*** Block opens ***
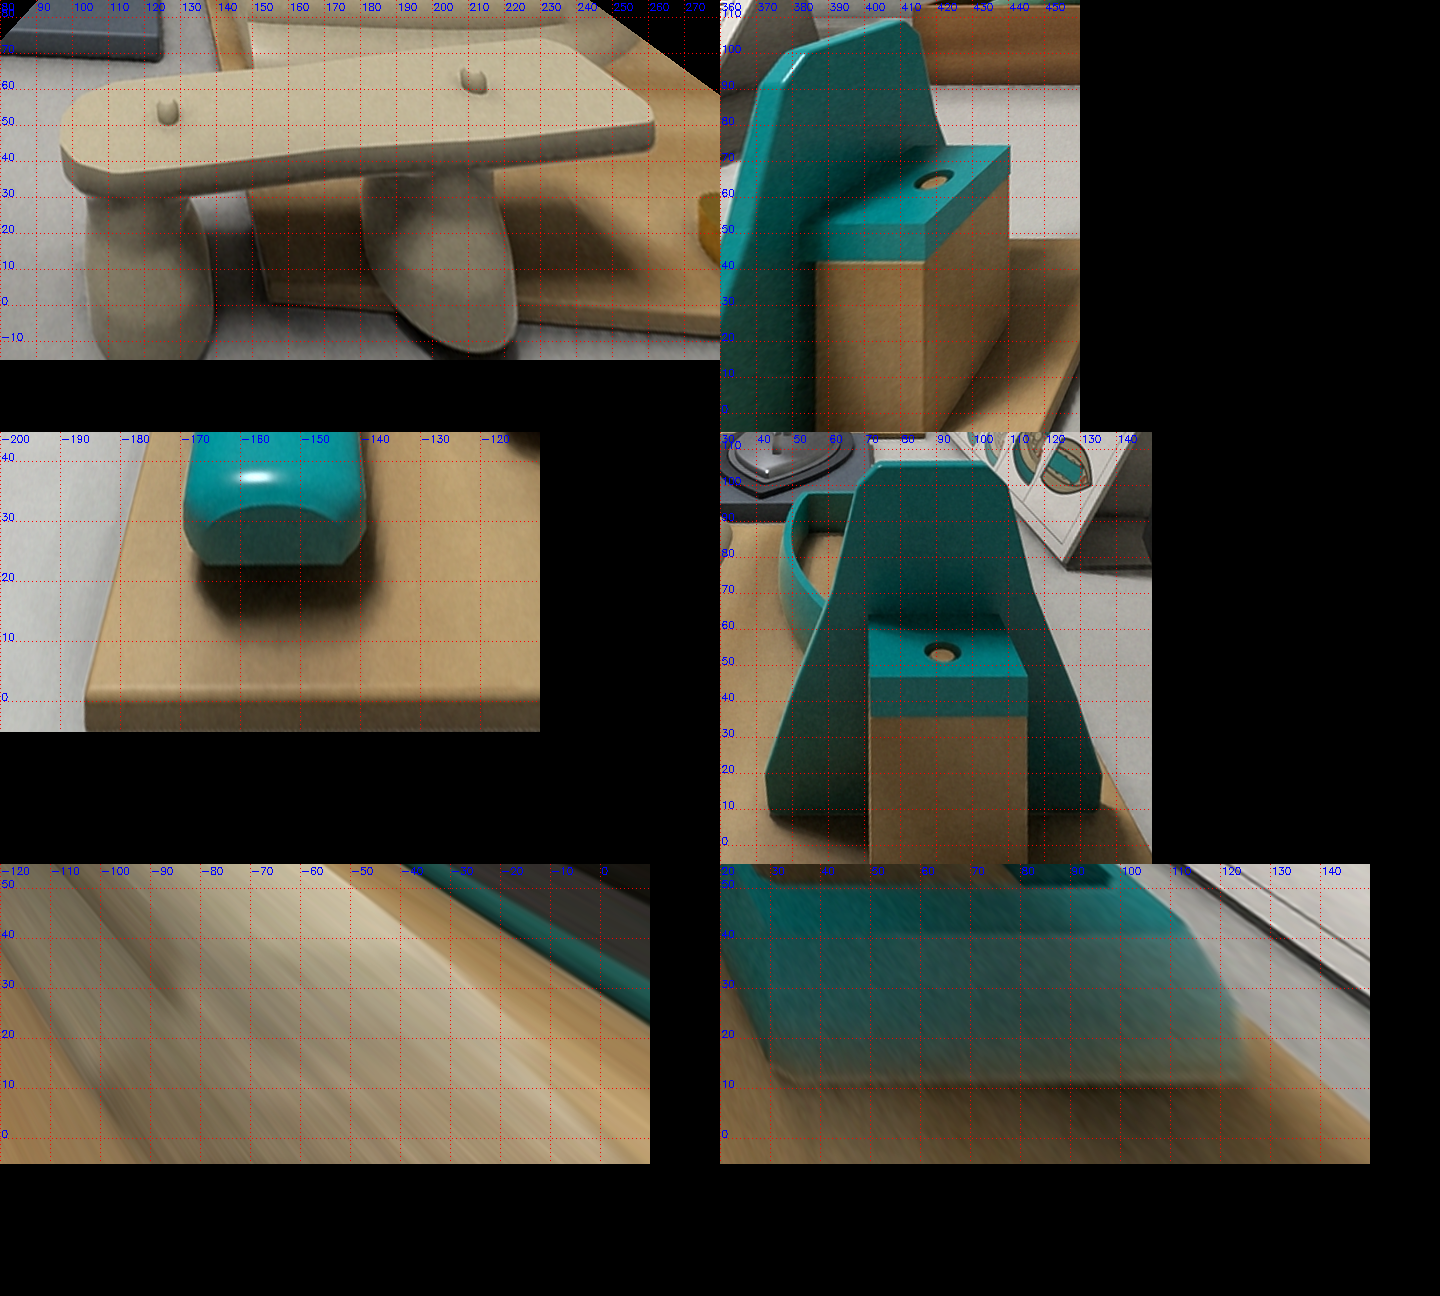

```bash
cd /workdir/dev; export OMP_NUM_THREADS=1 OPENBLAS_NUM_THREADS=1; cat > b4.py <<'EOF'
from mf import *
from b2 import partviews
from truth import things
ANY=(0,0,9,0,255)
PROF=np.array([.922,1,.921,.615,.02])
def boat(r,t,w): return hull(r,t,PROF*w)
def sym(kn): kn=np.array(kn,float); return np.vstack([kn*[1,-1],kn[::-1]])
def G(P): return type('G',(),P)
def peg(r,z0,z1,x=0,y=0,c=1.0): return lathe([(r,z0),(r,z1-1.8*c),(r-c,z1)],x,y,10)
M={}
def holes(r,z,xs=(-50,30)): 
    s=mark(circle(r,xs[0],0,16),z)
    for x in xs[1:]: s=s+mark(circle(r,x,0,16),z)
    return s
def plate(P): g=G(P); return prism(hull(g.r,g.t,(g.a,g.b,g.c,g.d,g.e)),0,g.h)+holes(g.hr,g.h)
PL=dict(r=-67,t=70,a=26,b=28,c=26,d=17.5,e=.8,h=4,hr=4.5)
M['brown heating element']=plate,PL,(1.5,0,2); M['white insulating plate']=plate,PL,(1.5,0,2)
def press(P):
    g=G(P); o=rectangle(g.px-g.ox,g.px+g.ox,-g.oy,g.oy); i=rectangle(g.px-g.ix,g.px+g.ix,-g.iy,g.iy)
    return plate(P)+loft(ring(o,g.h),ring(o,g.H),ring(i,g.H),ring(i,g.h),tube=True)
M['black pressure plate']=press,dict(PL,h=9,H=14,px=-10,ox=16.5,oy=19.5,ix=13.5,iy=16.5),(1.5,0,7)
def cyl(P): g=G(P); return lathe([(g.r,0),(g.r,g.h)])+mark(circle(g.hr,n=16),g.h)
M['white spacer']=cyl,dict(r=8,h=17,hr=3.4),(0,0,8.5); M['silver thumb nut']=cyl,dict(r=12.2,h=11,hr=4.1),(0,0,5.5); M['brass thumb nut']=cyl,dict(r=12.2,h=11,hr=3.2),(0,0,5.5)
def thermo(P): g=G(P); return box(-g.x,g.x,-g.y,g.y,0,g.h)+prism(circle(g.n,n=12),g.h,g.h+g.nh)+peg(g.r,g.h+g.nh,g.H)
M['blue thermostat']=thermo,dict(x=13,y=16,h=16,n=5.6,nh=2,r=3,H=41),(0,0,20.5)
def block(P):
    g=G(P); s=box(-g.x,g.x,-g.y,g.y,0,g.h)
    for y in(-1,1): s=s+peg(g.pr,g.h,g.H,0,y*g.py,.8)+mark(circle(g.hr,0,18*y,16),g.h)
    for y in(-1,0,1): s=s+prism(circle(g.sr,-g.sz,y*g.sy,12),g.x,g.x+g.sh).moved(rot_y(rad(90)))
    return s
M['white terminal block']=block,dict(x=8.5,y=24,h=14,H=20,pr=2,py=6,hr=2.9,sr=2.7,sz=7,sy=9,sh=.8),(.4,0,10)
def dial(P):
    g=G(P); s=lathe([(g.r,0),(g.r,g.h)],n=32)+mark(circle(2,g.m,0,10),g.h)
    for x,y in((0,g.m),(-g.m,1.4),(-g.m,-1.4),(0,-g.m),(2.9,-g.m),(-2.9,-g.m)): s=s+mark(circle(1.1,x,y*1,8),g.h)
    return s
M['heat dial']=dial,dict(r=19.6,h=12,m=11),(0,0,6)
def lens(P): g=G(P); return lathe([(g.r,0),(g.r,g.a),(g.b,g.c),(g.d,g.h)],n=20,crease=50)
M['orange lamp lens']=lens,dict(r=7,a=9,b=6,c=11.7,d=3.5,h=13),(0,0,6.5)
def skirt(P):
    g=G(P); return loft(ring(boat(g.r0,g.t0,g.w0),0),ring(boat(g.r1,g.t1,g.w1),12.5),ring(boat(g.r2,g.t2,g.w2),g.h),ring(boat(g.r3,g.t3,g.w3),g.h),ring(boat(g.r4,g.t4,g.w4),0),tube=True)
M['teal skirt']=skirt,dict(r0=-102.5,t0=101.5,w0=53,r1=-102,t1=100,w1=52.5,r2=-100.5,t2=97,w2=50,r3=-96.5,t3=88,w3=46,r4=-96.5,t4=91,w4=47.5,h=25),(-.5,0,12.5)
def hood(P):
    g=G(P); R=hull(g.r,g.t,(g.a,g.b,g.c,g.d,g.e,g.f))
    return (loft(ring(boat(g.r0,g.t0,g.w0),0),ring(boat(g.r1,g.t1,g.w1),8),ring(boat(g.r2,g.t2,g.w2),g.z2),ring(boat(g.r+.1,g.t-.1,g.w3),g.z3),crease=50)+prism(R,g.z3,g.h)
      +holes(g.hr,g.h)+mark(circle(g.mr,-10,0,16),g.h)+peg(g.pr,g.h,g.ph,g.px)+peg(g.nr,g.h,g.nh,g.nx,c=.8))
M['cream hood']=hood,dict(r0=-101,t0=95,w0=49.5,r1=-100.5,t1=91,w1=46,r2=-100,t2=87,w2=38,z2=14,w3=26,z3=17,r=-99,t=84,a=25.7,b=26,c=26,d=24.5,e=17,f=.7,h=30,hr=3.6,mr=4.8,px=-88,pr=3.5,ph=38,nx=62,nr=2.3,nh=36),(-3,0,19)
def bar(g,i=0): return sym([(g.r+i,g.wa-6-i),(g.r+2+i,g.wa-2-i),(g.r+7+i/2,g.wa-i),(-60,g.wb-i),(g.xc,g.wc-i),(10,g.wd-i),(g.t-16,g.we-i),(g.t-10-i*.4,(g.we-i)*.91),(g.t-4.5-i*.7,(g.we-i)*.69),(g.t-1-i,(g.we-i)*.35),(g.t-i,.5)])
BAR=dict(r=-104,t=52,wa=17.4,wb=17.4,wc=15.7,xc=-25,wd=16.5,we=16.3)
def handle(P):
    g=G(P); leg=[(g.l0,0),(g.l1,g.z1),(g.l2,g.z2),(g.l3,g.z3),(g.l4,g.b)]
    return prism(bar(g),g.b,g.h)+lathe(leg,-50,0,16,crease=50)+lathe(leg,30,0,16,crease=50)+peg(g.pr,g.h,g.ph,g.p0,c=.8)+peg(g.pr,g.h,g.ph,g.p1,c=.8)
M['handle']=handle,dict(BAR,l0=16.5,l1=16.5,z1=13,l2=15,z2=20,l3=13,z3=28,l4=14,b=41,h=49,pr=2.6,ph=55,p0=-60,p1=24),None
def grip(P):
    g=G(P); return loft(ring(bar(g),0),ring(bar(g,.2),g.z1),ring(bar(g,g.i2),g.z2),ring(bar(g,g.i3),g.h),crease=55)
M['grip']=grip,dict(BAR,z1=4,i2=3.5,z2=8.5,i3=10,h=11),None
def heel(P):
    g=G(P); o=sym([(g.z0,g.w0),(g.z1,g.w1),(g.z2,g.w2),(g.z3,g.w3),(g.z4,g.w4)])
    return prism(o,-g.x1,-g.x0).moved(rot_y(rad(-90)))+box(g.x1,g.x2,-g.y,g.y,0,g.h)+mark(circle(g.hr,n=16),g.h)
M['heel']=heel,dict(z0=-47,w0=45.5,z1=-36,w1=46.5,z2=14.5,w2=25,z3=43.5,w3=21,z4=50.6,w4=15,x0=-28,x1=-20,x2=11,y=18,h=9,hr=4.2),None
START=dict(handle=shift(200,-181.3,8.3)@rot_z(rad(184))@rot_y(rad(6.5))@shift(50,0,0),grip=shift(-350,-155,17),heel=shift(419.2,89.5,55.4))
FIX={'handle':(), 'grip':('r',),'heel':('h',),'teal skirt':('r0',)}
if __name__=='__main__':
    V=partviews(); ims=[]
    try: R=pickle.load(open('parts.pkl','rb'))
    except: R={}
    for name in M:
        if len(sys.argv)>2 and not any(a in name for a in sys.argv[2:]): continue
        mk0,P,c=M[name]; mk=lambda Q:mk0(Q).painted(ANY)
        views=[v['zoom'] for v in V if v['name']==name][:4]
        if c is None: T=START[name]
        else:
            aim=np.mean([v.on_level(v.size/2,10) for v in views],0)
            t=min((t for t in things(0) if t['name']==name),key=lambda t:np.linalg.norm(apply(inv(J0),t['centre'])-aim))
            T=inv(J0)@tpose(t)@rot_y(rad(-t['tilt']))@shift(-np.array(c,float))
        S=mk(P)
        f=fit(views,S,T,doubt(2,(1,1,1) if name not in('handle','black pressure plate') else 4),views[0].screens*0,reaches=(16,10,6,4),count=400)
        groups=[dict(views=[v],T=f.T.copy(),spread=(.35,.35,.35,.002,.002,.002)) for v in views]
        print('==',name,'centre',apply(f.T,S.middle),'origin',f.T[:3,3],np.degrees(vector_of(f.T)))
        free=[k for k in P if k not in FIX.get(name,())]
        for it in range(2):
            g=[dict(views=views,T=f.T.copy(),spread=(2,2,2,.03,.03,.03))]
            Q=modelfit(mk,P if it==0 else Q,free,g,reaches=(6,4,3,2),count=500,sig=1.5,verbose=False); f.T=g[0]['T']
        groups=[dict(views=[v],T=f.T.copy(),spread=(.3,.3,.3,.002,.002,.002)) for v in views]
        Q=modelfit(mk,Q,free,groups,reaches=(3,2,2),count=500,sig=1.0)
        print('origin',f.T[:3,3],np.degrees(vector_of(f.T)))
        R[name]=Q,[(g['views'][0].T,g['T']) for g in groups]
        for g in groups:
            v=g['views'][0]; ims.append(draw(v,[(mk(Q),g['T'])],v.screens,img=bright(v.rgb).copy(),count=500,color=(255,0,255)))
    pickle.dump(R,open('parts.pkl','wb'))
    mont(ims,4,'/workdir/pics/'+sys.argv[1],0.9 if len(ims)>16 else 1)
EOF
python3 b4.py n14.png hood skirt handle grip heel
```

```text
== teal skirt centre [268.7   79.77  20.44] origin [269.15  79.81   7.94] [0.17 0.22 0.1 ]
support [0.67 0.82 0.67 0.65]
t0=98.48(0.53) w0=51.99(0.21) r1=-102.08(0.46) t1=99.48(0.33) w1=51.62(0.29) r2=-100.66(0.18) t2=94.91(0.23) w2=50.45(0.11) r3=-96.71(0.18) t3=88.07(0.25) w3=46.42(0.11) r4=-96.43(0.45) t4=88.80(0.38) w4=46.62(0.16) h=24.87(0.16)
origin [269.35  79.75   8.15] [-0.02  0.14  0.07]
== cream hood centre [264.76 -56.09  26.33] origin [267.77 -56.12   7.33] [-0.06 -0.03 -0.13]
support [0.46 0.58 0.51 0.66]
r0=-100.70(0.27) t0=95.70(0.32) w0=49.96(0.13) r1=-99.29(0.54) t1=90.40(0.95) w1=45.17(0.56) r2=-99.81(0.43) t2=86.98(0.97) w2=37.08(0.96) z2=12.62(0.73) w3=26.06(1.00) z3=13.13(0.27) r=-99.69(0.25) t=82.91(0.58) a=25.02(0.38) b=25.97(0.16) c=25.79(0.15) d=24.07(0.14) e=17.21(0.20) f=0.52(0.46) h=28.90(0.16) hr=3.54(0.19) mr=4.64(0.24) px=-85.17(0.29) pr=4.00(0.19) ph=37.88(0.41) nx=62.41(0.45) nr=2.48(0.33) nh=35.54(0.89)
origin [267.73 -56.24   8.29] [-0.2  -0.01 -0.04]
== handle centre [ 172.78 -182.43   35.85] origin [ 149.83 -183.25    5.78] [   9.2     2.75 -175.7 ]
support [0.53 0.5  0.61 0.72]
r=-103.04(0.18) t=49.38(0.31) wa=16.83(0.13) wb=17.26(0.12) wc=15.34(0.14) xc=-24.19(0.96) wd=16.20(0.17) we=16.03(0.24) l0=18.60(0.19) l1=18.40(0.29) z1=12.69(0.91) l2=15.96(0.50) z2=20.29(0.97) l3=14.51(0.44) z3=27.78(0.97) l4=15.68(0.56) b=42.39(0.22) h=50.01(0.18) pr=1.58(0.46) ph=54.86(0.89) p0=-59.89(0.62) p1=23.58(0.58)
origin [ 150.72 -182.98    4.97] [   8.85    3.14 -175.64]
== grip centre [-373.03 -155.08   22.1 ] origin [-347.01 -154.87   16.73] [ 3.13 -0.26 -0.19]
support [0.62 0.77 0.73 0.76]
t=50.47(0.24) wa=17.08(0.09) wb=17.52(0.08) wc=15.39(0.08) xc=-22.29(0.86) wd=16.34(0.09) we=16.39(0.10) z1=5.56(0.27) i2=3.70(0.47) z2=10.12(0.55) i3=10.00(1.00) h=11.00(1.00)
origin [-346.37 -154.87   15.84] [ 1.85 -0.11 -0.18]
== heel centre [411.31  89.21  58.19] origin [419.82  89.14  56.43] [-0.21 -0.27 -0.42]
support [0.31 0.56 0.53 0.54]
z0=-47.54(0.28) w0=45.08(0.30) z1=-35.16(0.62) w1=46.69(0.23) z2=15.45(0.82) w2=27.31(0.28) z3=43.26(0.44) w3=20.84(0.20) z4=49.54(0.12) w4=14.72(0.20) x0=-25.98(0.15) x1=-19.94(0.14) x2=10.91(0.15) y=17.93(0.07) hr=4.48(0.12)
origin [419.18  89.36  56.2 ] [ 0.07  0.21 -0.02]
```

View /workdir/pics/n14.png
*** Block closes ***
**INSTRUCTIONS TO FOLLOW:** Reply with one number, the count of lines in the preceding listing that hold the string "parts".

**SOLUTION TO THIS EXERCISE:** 2